🤖 AI Summary
Medical image segmentation models exhibit significantly degraded performance on underrepresented racial groups—particularly Black patients—due to racial imbalance (e.g., scarcity of Black samples) in training data, exacerbating healthcare inequity. To address this, we propose a fairness-aware unsupervised training set curation paradigm: without requiring additional annotations or model fine-tuning, our lightweight greedy algorithm automatically selects source samples from existing public datasets whose distribution aligns with that of target-population fundus SLO images (e.g., from Black patients). This work is the first to leverage distribution matching explicitly to mitigate racial bias in medical imaging. Experiments demonstrate that segmentation models trained exclusively on the retrieved subset achieve a 12.3% improvement in Dice score on Black patient data, substantially narrowing inter-racial performance gaps. Our approach offers a scalable, annotation-free, and low-barrier solution for unsupervised bias mitigation in medical AI.
📝 Abstract
This article investigates the critical issue of dataset bias in medical imaging, with a particular emphasis on racial disparities caused by uneven population distribution in dataset collection.
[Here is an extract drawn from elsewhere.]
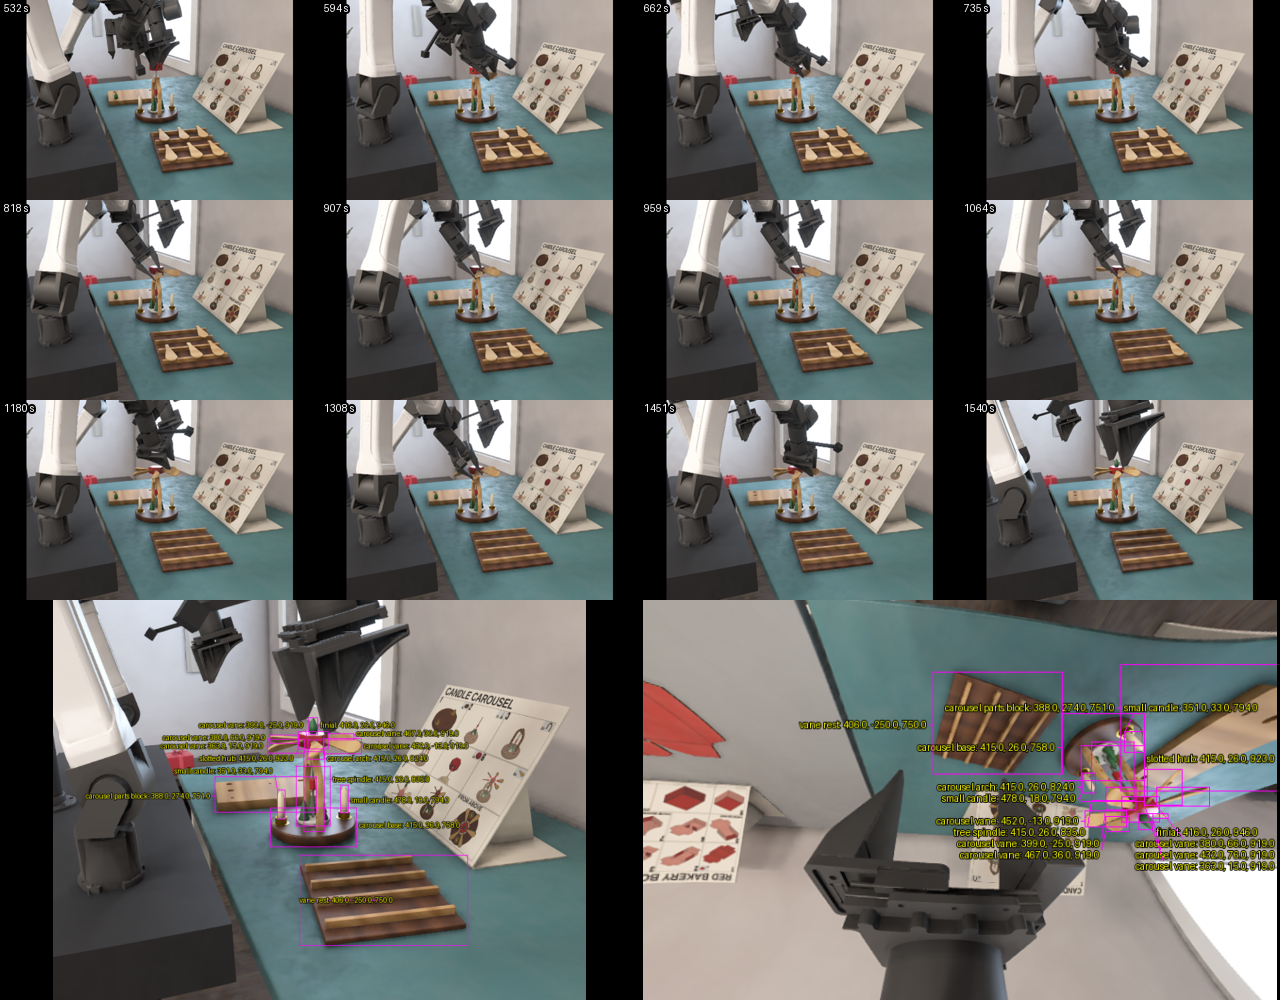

Our analysis reveals that medical segmentation datasets are significantly biased, primarily influenced by the demographic composition of their collection sites. For instance, Scanning Laser Ophthalmoscopy (SLO) fundus datasets collected in the United States predominantly feature images of White individuals, with minority racial groups underrepresented. This imbalance can result in biased model performance and inequitable clinical outcomes, particularly for minority populations. To address this challenge, we propose a novel training set search strategy aimed at reducing these biases by focusing on underrepresented racial groups. Our approach utilizes existing datasets and employs a simple greedy algorithm to identify source images that closely match the target domain distribution. By selecting training data that aligns more closely with the characteristics of minority populations, our strategy improves the accuracy of medical segmentation models on specific minorities, i.e., Black. Our experimental results demonstrate the effectiveness of this approach in mitigating bias. We also discuss the broader societal implications, highlighting how addressing these disparities can contribute to more equitable healthcare outcomes.